En tant que tel il n’a que peu d’intérêt pour les lecteurs qui n’ont pas lu la série, par contre pour ceux qui ont lu la série, les différentes nouvelles du recueil remplissent quelques “trous” dans l’histoire des divers personnages éclairant des bouts de leur parcourt durant la fin du monde. Il y a même une nouvelle qui donne des pistes sur ce qui arrivent aux vampires durant cette période (c’est la grande inconnue de la série Town pour le moment).

Finalement la novella “Mille Chutes” est le journal / la confession de Lucifer en personne, en tant que telle c’est une lecture presque obligatoire pour celui qui veut comprendre les tenants et aboutissant d’un des architectes ayant œuvré dans l’ombre à sauver le monde.

600 jours d’Apocalypse est une très bonne lecture pour ceux qui apprécie le monde développé par Rozenn Illiano, ce n’est pas contre clairement pas la bonne porte d’entrée pour ceux qui voudrait découvrir ses écrits.

Deux heures-lumières

J’ai lu, il y a peu, les dernières novellas publiées dans l’excellente collection “une heure lumière” du Belial.

Helstrid de de Christian Léourier se déroule dans un futur lointain; l’homme a établi des colonies sur d’autres planètes dont notamment Helstrid un monde froid, toxique et dangereux où une petite colonie minière est établie.
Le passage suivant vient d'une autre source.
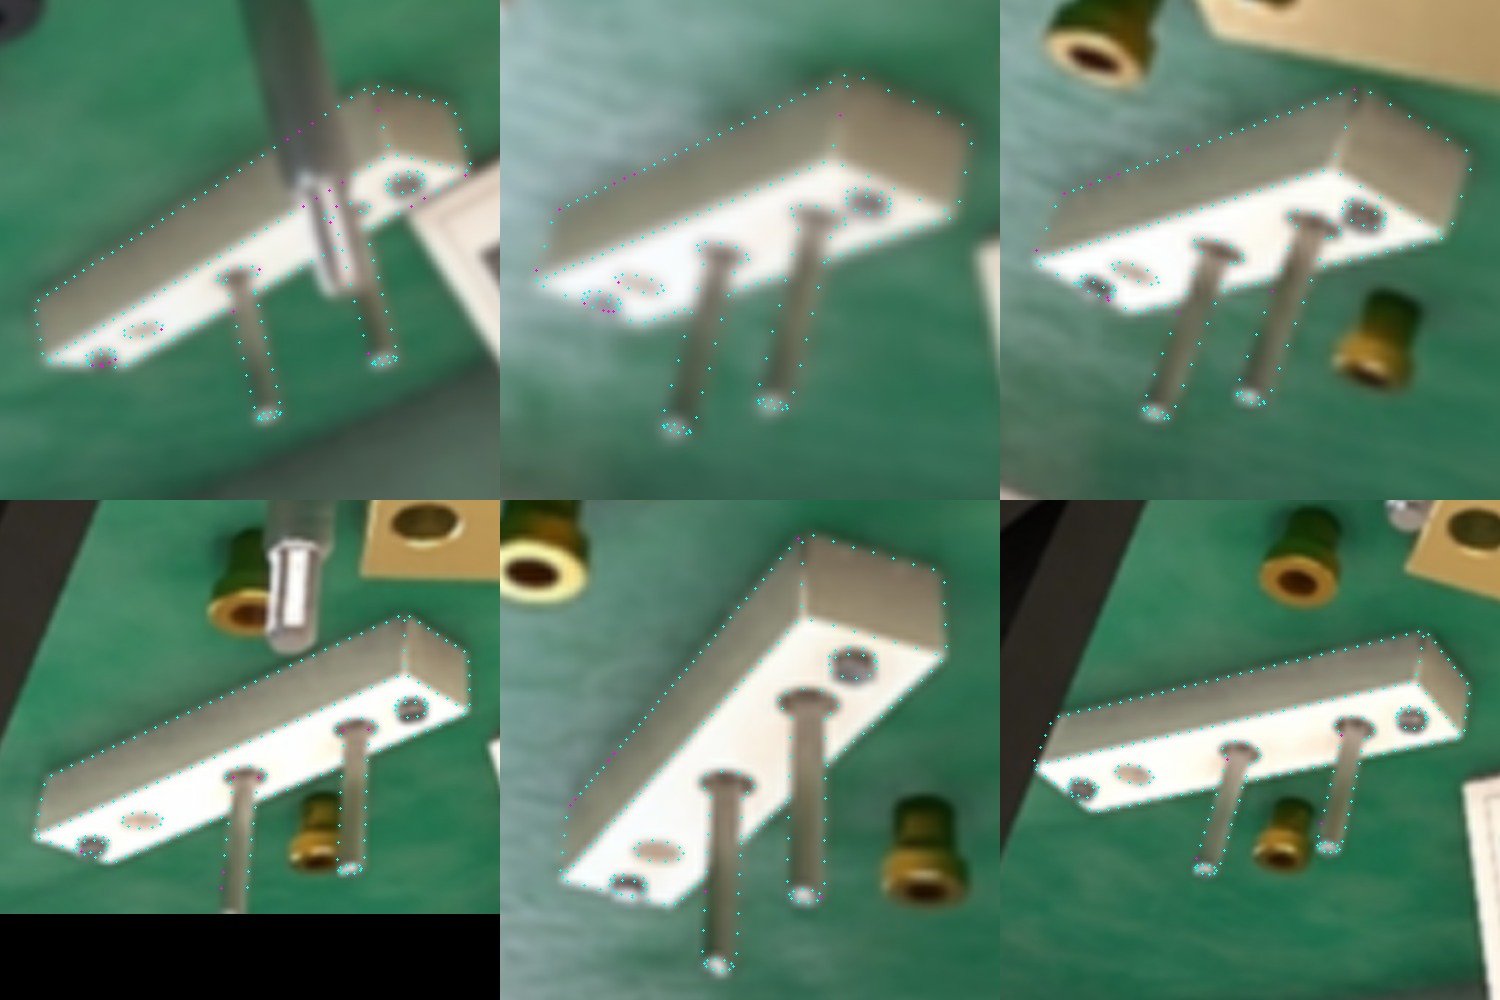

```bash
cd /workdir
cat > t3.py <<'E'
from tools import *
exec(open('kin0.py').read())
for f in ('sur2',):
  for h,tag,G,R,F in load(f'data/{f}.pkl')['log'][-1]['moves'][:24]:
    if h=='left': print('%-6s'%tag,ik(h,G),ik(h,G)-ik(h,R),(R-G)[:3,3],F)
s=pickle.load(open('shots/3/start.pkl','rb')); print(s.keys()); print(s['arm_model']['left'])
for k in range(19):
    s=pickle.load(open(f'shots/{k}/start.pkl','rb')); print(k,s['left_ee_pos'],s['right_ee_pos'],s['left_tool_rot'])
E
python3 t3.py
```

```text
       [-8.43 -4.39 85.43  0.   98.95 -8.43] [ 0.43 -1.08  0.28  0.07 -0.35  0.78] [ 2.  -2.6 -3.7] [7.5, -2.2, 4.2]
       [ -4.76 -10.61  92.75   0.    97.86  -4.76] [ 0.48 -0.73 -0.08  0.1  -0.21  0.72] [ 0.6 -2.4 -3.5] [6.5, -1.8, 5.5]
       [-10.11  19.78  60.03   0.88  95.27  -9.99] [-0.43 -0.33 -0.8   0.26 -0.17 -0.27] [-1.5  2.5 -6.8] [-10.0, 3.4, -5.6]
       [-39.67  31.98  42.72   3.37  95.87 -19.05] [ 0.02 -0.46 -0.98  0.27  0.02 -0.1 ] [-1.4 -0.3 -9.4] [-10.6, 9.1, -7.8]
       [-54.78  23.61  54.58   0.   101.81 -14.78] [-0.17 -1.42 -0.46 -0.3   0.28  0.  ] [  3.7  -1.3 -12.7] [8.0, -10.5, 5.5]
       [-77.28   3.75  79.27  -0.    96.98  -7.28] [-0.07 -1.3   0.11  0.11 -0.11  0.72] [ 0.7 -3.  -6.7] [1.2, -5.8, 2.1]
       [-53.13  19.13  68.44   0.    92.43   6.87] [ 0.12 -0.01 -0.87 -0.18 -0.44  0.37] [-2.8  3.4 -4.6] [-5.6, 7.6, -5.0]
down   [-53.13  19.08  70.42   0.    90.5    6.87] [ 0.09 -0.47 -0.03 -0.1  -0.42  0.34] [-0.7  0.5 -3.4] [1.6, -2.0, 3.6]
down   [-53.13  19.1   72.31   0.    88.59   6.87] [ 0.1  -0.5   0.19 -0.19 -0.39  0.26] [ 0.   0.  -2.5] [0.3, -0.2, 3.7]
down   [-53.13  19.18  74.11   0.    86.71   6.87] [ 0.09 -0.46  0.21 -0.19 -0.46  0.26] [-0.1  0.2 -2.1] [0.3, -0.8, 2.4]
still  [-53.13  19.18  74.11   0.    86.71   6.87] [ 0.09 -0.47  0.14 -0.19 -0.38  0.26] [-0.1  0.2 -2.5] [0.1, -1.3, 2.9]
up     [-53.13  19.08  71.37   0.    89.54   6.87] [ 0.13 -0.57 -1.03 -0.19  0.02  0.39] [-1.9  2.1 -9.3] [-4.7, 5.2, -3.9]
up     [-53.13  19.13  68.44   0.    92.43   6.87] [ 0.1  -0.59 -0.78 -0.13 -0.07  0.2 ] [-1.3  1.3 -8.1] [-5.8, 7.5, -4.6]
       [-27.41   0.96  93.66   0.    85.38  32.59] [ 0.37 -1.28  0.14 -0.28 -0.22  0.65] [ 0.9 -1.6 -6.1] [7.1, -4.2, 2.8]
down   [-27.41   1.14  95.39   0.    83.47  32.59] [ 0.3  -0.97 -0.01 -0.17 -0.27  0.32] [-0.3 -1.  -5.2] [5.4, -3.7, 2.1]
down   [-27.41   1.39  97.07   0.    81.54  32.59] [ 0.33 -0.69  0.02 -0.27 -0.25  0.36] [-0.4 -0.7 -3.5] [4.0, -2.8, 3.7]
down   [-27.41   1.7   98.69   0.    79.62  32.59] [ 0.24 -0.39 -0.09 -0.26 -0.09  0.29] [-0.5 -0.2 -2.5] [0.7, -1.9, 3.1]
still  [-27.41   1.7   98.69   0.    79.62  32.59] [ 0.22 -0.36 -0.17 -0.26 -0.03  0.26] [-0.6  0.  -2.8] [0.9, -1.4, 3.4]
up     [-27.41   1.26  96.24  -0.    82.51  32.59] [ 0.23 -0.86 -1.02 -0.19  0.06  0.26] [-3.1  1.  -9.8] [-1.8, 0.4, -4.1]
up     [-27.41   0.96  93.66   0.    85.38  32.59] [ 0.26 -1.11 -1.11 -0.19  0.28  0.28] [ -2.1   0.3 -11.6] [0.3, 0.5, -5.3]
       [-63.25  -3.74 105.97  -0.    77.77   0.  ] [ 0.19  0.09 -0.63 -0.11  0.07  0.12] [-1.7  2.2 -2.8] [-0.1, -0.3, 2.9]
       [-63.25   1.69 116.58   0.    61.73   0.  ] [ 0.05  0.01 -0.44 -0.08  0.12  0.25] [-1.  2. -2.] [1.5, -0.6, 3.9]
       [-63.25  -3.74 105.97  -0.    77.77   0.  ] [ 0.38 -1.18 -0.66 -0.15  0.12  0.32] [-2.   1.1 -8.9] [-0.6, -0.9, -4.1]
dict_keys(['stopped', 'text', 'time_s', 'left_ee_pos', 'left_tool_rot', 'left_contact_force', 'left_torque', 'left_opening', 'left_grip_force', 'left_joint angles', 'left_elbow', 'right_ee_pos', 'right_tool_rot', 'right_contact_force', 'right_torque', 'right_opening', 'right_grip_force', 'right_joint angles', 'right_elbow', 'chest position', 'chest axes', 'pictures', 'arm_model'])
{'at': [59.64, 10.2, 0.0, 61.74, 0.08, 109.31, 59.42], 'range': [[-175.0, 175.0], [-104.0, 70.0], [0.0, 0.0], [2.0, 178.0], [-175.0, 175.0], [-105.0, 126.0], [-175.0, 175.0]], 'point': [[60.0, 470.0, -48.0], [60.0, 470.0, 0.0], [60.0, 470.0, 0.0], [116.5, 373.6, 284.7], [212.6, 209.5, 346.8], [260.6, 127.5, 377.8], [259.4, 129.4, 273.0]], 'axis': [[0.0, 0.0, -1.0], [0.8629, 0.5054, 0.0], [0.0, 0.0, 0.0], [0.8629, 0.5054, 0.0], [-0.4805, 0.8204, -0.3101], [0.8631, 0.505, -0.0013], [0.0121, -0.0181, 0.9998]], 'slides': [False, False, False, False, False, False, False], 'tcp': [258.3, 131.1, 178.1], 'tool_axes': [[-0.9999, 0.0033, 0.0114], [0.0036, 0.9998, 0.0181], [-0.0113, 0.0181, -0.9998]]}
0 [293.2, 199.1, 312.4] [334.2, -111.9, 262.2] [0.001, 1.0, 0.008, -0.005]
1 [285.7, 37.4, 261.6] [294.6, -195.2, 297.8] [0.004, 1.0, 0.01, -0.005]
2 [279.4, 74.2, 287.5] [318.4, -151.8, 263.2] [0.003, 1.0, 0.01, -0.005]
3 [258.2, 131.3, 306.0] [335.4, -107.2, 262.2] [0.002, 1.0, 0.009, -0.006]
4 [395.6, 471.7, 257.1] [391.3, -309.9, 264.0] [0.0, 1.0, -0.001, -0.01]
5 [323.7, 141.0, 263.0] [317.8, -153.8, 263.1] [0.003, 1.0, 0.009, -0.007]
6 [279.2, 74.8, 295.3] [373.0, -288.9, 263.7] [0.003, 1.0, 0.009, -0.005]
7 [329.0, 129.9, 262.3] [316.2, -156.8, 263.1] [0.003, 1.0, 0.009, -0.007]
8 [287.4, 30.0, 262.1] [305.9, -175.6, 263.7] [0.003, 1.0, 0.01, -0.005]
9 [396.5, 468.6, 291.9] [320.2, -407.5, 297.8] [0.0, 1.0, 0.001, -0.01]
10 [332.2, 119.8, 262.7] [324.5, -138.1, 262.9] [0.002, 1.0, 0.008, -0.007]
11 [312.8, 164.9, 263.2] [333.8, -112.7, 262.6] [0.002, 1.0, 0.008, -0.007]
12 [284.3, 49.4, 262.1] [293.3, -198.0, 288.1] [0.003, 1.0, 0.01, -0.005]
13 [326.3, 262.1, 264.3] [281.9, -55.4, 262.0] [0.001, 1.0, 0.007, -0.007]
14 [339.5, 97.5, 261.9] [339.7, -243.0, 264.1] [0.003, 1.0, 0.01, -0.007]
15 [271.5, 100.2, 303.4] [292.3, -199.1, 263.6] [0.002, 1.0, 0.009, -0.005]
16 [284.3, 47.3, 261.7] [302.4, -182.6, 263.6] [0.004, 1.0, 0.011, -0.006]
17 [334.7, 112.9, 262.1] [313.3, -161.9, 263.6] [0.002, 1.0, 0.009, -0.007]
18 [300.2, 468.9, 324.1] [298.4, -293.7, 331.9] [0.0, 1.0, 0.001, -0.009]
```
Malgré les IA et les différents systèmes automatisés, des hommes et femmes occupent la colonie. C’est le cas de Vic qui a quitté la Terre pour échapper à une rupture amoureuse. Lors d’un voyage de routine où il supervise un convoie de ravitaillement composé de trois véhicules totalement automaties, la planète va lui réserver une, mauvaise, surprise. Une novella sur les relations hommes/machines bien écrite et prenante.

Les meurtres de Molly Southbourne de Tade Thompson se situe elle dans le registre de l’horreur/fantastique. Le lecteur est invité à suivre l’histoire de Molly Southbourne, de sa jeunesse recluse dans une ferme avec ses parents à sa vie de jeune femme débutante, en passant pas son adolescence rebelle. Mais c’est surtout que Molly a un secret et une malediction : son sang, une fois versé, produit des doubles d’elle même qui finissent toujours par essayer de la tuer. Une novella violente et dérangeante qui prend aux tripes.